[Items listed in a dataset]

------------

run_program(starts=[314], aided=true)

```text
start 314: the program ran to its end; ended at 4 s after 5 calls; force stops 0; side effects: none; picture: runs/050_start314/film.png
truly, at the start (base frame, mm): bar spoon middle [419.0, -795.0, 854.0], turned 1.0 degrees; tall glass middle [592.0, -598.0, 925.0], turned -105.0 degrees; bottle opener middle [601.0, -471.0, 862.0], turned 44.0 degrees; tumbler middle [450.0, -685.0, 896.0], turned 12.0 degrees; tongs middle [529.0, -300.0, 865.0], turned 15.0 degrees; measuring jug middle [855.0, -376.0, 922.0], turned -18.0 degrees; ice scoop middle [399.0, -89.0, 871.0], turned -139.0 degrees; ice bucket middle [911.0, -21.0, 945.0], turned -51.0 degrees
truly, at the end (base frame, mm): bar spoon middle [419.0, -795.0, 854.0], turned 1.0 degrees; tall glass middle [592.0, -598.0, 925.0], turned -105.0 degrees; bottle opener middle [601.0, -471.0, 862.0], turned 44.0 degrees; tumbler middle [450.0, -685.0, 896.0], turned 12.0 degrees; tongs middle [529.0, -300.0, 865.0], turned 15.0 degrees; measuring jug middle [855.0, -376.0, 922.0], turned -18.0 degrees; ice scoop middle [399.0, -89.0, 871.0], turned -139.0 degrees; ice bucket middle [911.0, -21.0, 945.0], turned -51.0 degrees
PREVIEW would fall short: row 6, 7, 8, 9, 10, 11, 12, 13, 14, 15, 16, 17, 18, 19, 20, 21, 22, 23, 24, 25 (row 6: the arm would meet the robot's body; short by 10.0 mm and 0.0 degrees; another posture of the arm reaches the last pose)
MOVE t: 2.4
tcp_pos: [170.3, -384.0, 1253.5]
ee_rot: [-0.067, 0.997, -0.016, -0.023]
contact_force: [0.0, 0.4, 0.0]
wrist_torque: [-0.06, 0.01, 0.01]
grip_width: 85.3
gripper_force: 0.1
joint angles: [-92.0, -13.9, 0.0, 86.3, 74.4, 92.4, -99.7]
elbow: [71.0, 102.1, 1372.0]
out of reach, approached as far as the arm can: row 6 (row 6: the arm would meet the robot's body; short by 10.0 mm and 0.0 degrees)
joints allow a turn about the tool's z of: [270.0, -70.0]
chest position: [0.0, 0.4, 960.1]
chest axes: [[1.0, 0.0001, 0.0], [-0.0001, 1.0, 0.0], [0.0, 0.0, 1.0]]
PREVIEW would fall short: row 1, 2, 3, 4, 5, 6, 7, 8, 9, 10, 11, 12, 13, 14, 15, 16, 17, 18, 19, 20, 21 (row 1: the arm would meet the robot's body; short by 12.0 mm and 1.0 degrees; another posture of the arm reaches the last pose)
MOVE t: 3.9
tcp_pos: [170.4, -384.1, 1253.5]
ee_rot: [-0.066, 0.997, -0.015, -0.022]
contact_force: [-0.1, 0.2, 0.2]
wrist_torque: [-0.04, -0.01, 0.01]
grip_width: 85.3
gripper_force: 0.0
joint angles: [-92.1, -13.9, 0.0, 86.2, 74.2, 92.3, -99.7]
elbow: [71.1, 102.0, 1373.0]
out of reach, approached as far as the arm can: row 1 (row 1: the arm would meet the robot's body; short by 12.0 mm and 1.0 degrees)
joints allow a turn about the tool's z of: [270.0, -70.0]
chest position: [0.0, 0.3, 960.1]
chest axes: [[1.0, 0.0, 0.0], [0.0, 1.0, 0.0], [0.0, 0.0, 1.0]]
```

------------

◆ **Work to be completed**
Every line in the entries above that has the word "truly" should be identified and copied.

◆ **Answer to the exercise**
truly, at the start (base frame, mm): bar spoon middle [419.0, -795.0, 854.0], turned 1.0 degrees; tall glass middle [592.0, -598.0, 925.0], turned -105.0 degrees; bottle opener middle [601.0, -471.0, 862.0], turned 44.0 degrees; tumbler middle [450.0, -685.0, 896.0], turned 12.0 degrees; tongs middle [529.0, -300.0, 865.0], turned 15.0 degrees; measuring jug middle [855.0, -376.0, 922.0], turned -18.0 degrees; ice scoop middle [399.0, -89.0, 871.0], turned -139.0 degrees; ice bucket middle [911.0, -21.0, 945.0], turned -51.0 degrees
truly, at the end (base frame, mm): bar spoon middle [419.0, -795.0, 854.0], turned 1.0 degrees; tall glass middle [592.0, -598.0, 925.0], turned -105.0 degrees; bottle opener middle [601.0, -471.0, 862.0], turned 44.0 degrees; tumbler middle [450.0, -685.0, 896.0], turned 12.0 degrees; tongs middle [529.0, -300.0, 865.0], turned 15.0 degrees; measuring jug middle [855.0, -376.0, 922.0], turned -18.0 degrees; ice scoop middle [399.0, -89.0, 871.0], turned -139.0 degrees; ice bucket middle [911.0, -21.0, 945.0], turned -51.0 degrees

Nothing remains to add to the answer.